How to Win a Gold Medal in the Men’s Race: Speed Up at Split Five & Maintain Pace to the Finish

The difference between average pace for per split between gold medallists and the top 100 gradually increases over the race. The graph highlights the marginal differences between the top 100 and Golds over the first 30km (first two splits to Cato Ridge). The difference doubles on split three (to Drummond) and doubles again on split four after halfway (to Winston Park).

The biggest difference comes roughly two thirds into the race at split five (from Winston Park to Pinetown). This is the “moving split” in the men’s race – highlighted by this being the fastest split for gold medal winners but only the fourth fastest for top 100.

All the eventual men’s top five and most of the top ten run their fastest average pace over split five – and all of them (except Gift Kelehe) run split five at a faster pace than the previous split (from Drummond to Winston Park).

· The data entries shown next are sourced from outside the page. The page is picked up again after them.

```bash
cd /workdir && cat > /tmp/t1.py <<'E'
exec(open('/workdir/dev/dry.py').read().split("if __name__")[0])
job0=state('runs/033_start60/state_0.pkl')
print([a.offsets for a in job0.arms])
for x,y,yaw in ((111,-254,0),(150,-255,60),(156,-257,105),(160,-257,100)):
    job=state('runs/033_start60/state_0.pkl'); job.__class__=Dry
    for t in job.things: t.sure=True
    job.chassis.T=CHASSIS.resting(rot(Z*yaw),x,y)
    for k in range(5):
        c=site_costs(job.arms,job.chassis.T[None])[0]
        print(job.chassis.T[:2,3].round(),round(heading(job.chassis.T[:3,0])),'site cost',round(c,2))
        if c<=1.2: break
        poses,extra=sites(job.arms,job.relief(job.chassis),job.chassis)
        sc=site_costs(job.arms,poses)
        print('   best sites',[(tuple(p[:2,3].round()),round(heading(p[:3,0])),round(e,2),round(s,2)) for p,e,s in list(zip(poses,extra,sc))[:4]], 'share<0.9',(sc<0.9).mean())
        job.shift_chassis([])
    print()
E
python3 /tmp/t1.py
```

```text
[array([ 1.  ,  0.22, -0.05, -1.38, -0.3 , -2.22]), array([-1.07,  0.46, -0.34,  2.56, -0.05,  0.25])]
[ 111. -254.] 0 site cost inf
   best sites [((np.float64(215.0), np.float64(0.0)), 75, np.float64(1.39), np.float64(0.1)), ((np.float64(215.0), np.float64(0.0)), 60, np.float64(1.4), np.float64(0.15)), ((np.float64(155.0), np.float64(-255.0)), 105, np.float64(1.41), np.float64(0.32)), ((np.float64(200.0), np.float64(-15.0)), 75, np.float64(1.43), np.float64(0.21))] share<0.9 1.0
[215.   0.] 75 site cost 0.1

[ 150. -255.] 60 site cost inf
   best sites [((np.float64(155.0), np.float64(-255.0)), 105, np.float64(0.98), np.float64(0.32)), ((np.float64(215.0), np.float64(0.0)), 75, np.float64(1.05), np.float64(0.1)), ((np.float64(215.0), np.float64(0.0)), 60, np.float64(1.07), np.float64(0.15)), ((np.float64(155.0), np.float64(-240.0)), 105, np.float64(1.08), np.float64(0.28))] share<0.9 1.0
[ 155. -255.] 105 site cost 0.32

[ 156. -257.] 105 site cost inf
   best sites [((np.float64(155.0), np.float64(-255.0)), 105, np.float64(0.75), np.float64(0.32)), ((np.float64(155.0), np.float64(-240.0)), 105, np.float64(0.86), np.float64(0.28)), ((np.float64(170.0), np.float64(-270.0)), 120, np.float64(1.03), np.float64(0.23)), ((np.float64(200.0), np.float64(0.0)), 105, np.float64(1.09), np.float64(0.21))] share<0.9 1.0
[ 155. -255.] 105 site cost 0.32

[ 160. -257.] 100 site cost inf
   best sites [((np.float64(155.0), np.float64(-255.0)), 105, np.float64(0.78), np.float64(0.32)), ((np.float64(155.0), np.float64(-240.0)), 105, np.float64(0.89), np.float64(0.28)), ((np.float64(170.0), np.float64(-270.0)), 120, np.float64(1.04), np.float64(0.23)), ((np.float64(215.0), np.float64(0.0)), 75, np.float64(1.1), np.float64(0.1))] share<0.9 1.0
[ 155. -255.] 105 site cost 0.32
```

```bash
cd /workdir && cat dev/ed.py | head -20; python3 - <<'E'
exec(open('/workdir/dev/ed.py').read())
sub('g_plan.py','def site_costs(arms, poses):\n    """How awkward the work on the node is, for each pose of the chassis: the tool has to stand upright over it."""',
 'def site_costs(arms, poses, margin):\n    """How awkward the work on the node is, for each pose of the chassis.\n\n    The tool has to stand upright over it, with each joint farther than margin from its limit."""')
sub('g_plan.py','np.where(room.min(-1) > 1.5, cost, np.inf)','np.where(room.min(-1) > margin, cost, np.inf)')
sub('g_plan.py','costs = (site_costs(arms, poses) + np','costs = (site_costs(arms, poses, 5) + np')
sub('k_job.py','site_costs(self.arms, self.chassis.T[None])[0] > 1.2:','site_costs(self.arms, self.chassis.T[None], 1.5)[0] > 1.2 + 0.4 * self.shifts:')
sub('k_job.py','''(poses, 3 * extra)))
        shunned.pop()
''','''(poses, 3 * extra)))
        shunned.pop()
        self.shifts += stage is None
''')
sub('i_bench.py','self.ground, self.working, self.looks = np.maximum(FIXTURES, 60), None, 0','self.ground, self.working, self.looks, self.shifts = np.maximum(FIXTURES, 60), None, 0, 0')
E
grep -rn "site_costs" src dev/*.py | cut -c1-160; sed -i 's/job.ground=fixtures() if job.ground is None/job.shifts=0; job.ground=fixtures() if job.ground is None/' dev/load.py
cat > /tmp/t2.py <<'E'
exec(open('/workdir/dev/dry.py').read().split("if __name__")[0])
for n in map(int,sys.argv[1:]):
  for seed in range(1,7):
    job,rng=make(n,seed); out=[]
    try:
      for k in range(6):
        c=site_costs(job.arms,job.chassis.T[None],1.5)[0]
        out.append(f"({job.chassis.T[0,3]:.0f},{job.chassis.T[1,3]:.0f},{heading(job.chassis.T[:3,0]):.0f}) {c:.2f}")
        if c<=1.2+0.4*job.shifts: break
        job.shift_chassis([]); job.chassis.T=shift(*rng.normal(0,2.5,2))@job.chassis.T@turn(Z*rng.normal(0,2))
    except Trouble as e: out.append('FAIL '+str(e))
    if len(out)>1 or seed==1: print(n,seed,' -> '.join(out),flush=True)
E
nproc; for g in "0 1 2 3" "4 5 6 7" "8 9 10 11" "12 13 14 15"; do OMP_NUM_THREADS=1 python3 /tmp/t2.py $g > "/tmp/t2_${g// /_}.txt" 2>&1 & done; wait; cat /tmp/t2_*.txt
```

The ability to increase pace at split five into Pinetown and then maintain pace over the last two splits is the difference between the gold medallists and the also-rans on the Comrades Down run. Interestingly, the blistering pace of split five is followed by the slowest two splits of the race for both the gold medallists and the top 100.

The ability to maintain an even pace over the 90km route is another factor that determines the difference between good and great: There is only a 27 second difference between fastest and slowest split pace for Golds but this rises to 46 seconds for the top 100.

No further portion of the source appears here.